Money Magazine Australia

INVEST IN CHEAPER SUBURBS

- MARGARET LOMAS Margaret is founder and director of Destiny Financial Solutions (destiny.com.au) and a best-selling author of seven property investment books.

While you certainly got out at the peak, it’s not always a good idea to sell and not buy in the same market, mostly due to the uncertaint­y around the future value of property. In your case, though, it looks to me as if you are hoping to get into something with space for both a growing family and a new business, and it is unlikely to be another apartment. I’m guessing you weren’t exactly sure what you wanted, which is why you cashed in and gave yourself some breathing room.

Given your aim to invest the cash in a suitable vehicle, I am going to go out on a limb here and ask if you might consider continuing to rent, at least for the short to medium term? I have a number of reasons for this suggestion.

First, the Sydney market is likely to stabilise for some time to come, meaning that a buyback within three to five years most likely won’t be relatively more expensive than if you do so in 18 months.

Second, with relative rents so low, it may even become cheaper to rent than it will be to pay the interest on a mortgage, and in addition to this some of that rent will be tax deductible, as you are running a business from home. (You can’t do this when you own a home without incurring a capital gains tax liability on the portion you claimed.)

The extra money from the deduction, combined with the rent payment being lower than an interest payment, will boost your savings.

Third, initially renting in areas where the house prices are within your range can help you to determine if you like that area and want to make such a large investment in it – better than buying hastily and then regretting it because you don’t like where you live.

But lastly, and most importantl­y, in the meantime you can take your $180,000 and use it as a deposit to buy two investment properties, in areas where there has been no boom but there are signs of growth to come. I’m thinking of the suburbs of Brisbane and Melbourne – affordable markets with an abundance of growth drivers.

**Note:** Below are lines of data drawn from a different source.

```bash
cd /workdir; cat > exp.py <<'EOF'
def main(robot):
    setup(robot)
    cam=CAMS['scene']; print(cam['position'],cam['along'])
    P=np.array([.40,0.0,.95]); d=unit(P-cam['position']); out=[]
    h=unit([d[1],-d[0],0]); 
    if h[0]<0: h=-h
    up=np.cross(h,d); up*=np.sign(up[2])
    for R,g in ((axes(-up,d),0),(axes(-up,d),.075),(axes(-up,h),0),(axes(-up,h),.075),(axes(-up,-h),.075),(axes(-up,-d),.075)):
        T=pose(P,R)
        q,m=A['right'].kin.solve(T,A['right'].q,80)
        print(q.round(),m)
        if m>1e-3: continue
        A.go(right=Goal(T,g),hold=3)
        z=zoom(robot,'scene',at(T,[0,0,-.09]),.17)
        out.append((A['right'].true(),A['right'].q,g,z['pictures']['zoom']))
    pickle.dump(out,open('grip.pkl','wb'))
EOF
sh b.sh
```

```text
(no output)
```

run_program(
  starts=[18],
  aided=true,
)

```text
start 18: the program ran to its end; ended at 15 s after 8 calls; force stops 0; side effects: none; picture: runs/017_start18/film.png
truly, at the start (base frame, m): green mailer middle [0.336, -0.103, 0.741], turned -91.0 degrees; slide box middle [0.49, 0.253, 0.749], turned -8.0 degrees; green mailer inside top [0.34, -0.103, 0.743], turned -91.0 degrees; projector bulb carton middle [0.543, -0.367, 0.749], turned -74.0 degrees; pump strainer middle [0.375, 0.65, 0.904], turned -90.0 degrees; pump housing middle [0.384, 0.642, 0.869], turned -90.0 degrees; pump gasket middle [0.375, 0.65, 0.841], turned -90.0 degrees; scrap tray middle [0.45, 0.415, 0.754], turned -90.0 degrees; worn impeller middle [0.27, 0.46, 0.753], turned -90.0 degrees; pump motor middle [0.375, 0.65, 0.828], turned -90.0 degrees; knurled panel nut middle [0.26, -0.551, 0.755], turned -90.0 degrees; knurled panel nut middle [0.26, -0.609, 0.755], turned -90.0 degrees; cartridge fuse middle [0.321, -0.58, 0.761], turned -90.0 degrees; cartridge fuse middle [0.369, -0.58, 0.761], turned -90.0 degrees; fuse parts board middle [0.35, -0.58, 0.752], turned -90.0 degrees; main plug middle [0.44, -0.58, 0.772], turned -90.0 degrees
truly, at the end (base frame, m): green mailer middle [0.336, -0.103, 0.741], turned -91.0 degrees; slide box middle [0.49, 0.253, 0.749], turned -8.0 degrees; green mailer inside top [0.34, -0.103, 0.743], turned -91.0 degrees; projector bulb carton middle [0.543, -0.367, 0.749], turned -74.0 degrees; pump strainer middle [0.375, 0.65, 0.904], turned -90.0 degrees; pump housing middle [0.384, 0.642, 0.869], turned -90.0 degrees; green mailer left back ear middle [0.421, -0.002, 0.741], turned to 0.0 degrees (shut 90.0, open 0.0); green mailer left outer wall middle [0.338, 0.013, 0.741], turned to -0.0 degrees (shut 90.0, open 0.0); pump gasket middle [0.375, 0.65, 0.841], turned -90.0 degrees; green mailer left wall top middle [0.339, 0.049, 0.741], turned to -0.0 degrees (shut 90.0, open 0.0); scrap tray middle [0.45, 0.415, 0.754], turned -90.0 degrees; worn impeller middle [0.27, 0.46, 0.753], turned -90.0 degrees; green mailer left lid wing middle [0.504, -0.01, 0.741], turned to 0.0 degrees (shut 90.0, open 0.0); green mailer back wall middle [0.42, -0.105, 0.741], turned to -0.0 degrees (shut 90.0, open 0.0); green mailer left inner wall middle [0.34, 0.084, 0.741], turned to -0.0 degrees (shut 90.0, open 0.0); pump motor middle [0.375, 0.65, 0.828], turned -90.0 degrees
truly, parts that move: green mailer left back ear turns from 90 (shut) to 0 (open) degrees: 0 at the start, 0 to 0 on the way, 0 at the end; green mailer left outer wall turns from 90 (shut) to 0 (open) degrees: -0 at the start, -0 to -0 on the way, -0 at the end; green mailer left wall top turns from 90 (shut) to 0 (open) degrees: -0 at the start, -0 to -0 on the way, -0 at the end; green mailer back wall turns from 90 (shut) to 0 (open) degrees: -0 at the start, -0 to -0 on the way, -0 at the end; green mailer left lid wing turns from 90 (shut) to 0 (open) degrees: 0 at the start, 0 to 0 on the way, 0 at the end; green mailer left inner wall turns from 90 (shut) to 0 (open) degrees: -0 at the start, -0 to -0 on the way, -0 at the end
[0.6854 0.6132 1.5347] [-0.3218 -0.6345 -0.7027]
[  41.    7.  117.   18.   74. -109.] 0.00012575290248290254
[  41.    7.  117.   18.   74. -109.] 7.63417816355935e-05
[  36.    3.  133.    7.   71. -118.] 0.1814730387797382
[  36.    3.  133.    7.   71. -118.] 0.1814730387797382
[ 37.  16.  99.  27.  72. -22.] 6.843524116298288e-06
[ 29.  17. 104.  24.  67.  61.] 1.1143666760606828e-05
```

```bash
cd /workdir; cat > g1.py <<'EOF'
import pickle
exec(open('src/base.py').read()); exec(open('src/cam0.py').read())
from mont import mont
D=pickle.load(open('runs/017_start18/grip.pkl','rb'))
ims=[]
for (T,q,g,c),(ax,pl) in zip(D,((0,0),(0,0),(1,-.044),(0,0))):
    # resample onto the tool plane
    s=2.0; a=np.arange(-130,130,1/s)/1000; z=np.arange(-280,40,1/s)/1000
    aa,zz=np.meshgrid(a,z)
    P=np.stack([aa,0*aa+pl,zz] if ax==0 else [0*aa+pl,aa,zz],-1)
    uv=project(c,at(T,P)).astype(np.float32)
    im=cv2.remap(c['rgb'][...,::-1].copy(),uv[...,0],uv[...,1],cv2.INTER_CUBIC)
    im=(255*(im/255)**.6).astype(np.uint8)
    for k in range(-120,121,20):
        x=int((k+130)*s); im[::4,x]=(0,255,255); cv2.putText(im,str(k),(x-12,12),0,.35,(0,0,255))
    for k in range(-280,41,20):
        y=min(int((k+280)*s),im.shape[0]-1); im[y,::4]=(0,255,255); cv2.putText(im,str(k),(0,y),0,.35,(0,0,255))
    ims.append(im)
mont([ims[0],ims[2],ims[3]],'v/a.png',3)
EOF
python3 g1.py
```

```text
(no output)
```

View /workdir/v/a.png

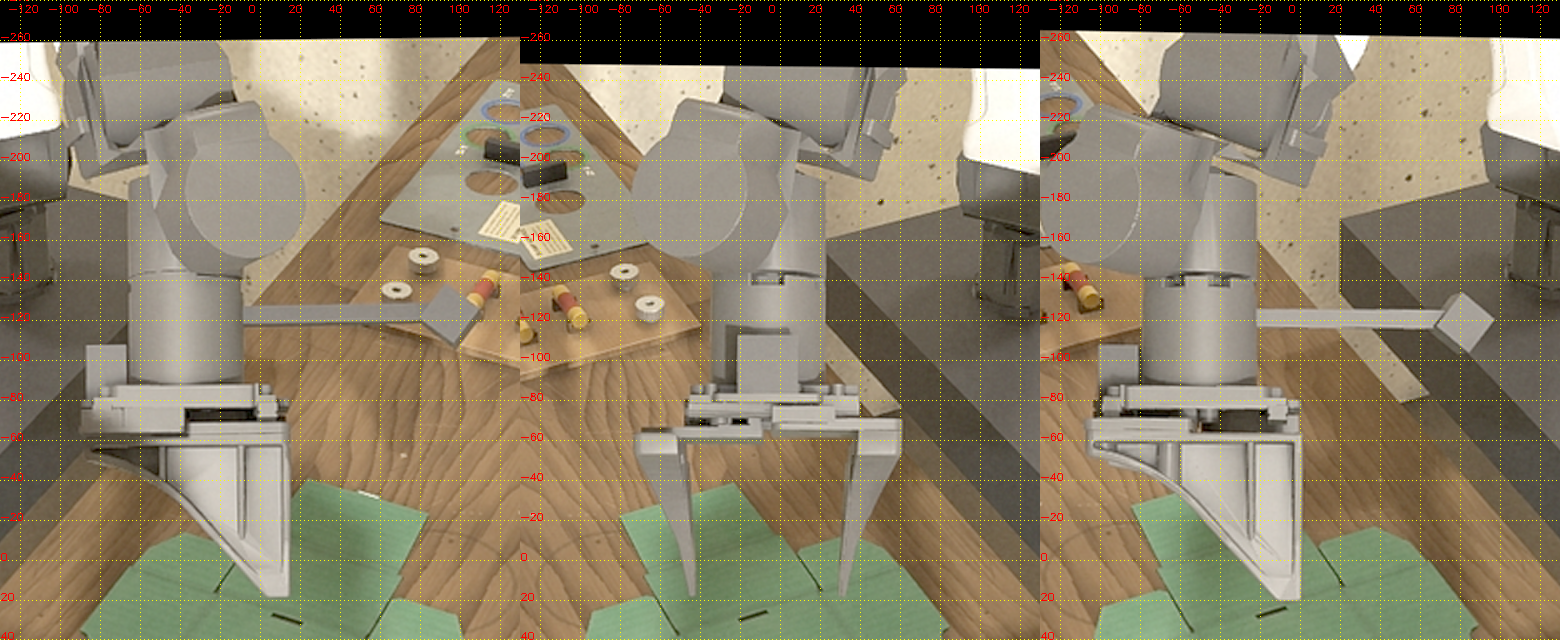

By doing this your $180,000 will have exposure to the growth on the entire value of those two properties (say $800,000 in total), and even if those properties only grew by 3%pa for five years the profit would be $127,000, or about a 70% return on your capital. Meanwhile, the tenant and the tax office are essentiall­y paying the mortgages on those properties while you keep saving any extra cash you have to further boost your savings. At the end of five years, even with capital gains tax (around $20,000 on those figures), you will bring out much more money than you could by investing in cash, and you’ll also have a better idea of what you want to live in, and where.